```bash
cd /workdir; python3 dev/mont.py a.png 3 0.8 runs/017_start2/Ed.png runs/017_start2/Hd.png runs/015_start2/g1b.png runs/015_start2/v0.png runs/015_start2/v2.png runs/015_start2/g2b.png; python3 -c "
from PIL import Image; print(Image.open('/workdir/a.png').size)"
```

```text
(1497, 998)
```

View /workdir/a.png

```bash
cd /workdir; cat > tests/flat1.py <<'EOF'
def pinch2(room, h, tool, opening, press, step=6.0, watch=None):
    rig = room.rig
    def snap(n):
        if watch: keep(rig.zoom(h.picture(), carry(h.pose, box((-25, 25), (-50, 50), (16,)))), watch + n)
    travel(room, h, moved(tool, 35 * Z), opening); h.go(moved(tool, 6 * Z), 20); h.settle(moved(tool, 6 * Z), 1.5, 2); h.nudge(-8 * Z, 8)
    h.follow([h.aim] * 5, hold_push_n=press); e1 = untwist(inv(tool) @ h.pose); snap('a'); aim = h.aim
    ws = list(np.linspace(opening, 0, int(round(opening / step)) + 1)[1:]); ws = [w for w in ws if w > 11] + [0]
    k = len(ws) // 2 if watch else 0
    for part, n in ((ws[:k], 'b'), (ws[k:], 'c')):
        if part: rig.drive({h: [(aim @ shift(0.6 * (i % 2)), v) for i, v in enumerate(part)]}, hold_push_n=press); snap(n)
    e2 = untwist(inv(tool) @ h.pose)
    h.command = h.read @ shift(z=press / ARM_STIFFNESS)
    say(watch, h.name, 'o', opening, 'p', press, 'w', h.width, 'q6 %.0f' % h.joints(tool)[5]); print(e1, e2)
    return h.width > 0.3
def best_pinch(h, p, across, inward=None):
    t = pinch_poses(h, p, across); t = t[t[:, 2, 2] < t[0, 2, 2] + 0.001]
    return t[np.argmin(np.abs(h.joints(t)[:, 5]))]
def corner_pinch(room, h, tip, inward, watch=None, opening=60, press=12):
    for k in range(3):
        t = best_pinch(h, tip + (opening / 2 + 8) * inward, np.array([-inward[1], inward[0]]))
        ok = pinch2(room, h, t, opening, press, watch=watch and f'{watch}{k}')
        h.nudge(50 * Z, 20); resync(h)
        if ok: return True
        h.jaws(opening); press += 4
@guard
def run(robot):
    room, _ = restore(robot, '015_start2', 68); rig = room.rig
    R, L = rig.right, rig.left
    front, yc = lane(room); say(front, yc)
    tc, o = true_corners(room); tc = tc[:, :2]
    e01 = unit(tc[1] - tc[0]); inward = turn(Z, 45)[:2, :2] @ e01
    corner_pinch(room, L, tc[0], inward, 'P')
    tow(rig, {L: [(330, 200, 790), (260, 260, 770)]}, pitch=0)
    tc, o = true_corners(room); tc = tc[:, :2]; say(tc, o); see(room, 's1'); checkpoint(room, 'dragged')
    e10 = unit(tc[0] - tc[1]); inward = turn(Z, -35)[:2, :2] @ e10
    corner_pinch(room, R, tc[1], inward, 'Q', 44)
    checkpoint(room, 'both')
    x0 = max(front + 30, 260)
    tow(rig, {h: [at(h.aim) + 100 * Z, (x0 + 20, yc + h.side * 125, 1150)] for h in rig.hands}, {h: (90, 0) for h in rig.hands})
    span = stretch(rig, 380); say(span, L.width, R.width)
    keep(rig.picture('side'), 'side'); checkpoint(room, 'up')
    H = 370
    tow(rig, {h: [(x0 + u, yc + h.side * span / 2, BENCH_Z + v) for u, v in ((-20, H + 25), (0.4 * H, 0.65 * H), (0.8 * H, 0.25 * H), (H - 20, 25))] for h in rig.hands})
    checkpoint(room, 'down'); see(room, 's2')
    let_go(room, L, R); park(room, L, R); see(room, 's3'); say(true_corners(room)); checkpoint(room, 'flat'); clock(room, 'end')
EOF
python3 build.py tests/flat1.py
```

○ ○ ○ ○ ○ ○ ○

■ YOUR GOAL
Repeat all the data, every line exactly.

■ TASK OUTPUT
```bash
cd /workdir; python3 dev/mont.py a.png 3 0.8 runs/017_start2/Ed.png runs/017_start2/Hd.png runs/015_start2/g1b.png runs/015_start2/v0.png runs/015_start2/v2.png runs/015_start2/g2b.png; python3 -c "
from PIL import Image; print(Image.open('/workdir/a.png').size)"
```

```text
(1497, 998)
```

View /workdir/a.png

```bash
cd /workdir; cat > tests/flat1.py <<'EOF'
def pinch2(room, h, tool, opening, press, step=6.0, watch=None):
    rig = room.rig
    def snap(n):
        if watch: keep(rig.zoom(h.picture(), carry(h.pose, box((-25, 25), (-50, 50), (16,)))), watch + n)
    travel(room, h, moved(tool, 35 * Z), opening); h.go(moved(tool, 6 * Z), 20); h.settle(moved(tool, 6 * Z), 1.5, 2); h.nudge(-8 * Z, 8)
    h.follow([h.aim] * 5, hold_push_n=press); e1 = untwist(inv(tool) @ h.pose); snap('a'); aim = h.aim
    ws = list(np.linspace(opening, 0, int(round(opening / step)) + 1)[1:]); ws = [w for w in ws if w > 11] + [0]
    k = len(ws) // 2 if watch else 0
    for part, n in ((ws[:k], 'b'), (ws[k:], 'c')):
        if part: rig.drive({h: [(aim @ shift(0.6 * (i % 2)), v) for i, v in enumerate(part)]}, hold_push_n=press); snap(n)
    e2 = untwist(inv(tool) @ h.pose)
    h.command = h.read @ shift(z=press / ARM_STIFFNESS)
    say(watch, h.name, 'o', opening, 'p', press, 'w', h.width, 'q6 %.0f' % h.joints(tool)[5]); print(e1, e2)
    return h.width > 0.3
def best_pinch(h, p, across, inward=None):
    t = pinch_poses(h, p, across); t = t[t[:, 2, 2] < t[0, 2, 2] + 0.001]
    return t[np.argmin(np.abs(h.joints(t)[:, 5]))]
def corner_pinch(room, h, tip, inward, watch=None, opening=60, press=12):
    for k in range(3):
        t = best_pinch(h, tip + (opening / 2 + 8) * inward, np.array([-inward[1], inward[0]]))
        ok = pinch2(room, h, t, opening, press, watch=watch and f'{watch}{k}')
        h.nudge(50 * Z, 20); resync(h)
        if ok: return True
        h.jaws(opening); press += 4
@guard
def run(robot):
    room, _ = restore(robot, '015_start2', 68); rig = room.rig
    R, L = rig.right, rig.left
    front, yc = lane(room); say(front, yc)
    tc, o = true_corners(room); tc = tc[:, :2]
    e01 = unit(tc[1] - tc[0]); inward = turn(Z, 45)[:2, :2] @ e01
    corner_pinch(room, L, tc[0], inward, 'P')
    tow(rig, {L: [(330, 200, 790), (260, 260, 770)]}, pitch=0)
    tc, o = true_corners(room); tc = tc[:, :2]; say(tc, o); see(room, 's1'); checkpoint(room, 'dragged')
    e10 = unit(tc[0] - tc[1]); inward = turn(Z, -35)[:2, :2] @ e10
    corner_pinch(room, R, tc[1], inward, 'Q', 44)
    checkpoint(room, 'both')
    x0 = max(front + 30, 260)
    tow(rig, {h: [at(h.aim) + 100 * Z, (x0 + 20, yc + h.side * 125, 1150)] for h in rig.hands}, {h: (90, 0) for h in rig.hands})
    span = stretch(rig, 380); say(span, L.width, R.width)
    keep(rig.picture('side'), 'side'); checkpoint(room, 'up')
    H = 370
    tow(rig, {h: [(x0 + u, yc + h.side * span / 2, BENCH_Z + v) for u, v in ((-20, H + 25), (0.4 * H, 0.65 * H), (0.8 * H, 0.25 * H), (H - 20, 25))] for h in rig.hands})
    checkpoint(room, 'down'); see(room, 's2')
    let_go(room, L, R); park(room, L, R); see(room, 's3'); say(true_corners(room)); checkpoint(room, 'flat'); clock(room, 'end')
EOF
python3 build.py tests/flat1.py
```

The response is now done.